My fifth grade class is in the middle of a unit on pre-algebra concepts. We explored the different associative, commutative and distributive properties earlier in the week. Students were able to use the first two with modest success, but the distributive property was causing some issues. I believe some of the reason is because students were confused with what the parentheses meant, while others needed a visual model to make a better connection.
The class reviewed a few different examples and we went back to a concrete representation. I find this is the place where solid understanding is developed before we move to more abstract models.
Students have been use to using base-ten blocks, counters and unifix cubes to put together and take apart numbers. Students were asked to use cubes to show an understanding of the distributive property. They used a dice to create a multiplication problem and then split it into two parts. They then wrote on the desks (who doesn’t love that?) to show multiple number models to indicate the total.
One issue was trying to figure out how to divide or create the partition. Some students used dice to indicate where to split the model.

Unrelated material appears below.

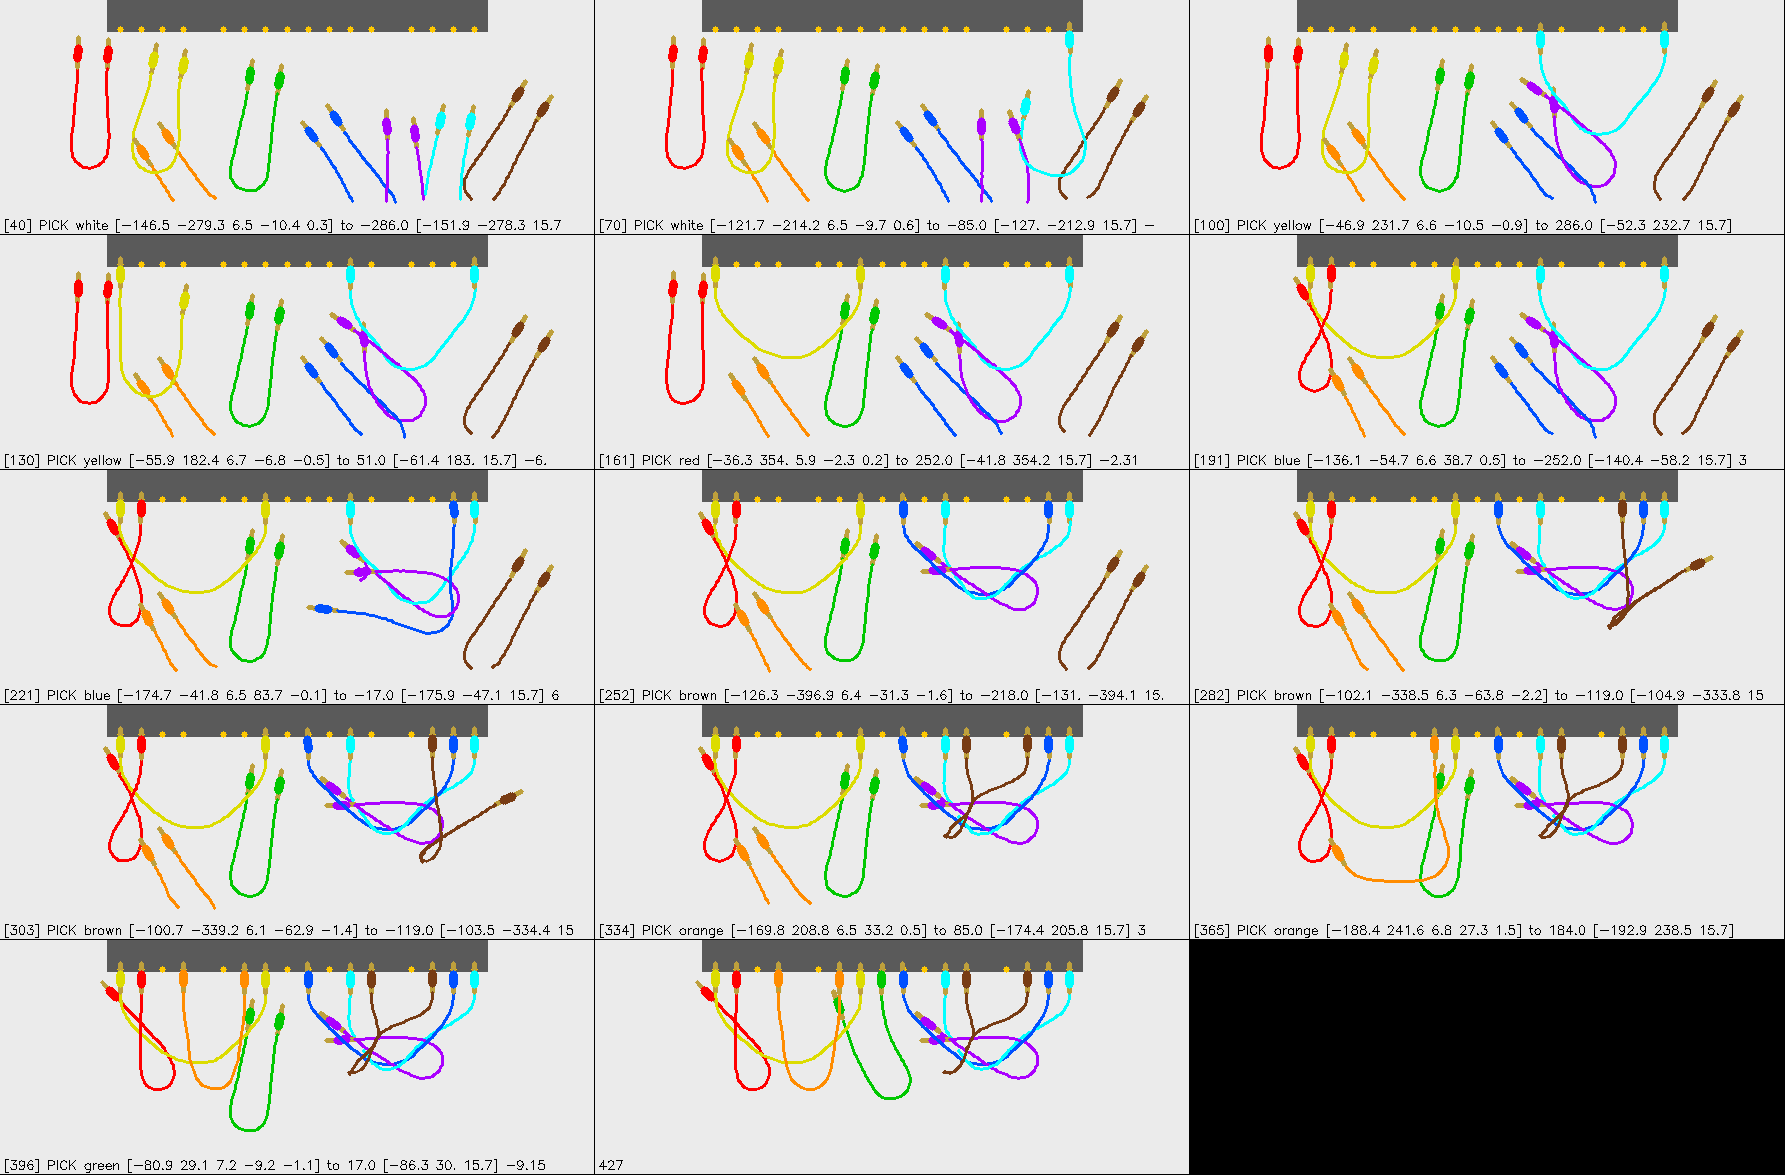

From here, students transitioned to problems involving larger numbers and in an abstract form. They were more successful this time around. Students then worked in groups to complete this OpenMiddle problem. They worked in this task for about 15 minutes using whiteboards in the process. This was a quality activity that has students trying out multiple numbers to make the equation work.
I’m looking forward to revisiting the distributive property when schools starts back up in January 2020.
Friday was our last day of school for about two weeks. We’re officially on winter break, but it doesn’t feel like it yet. I’m sure it’ll sink in on Monday when my alarm clock doesn’t go off at the normal time.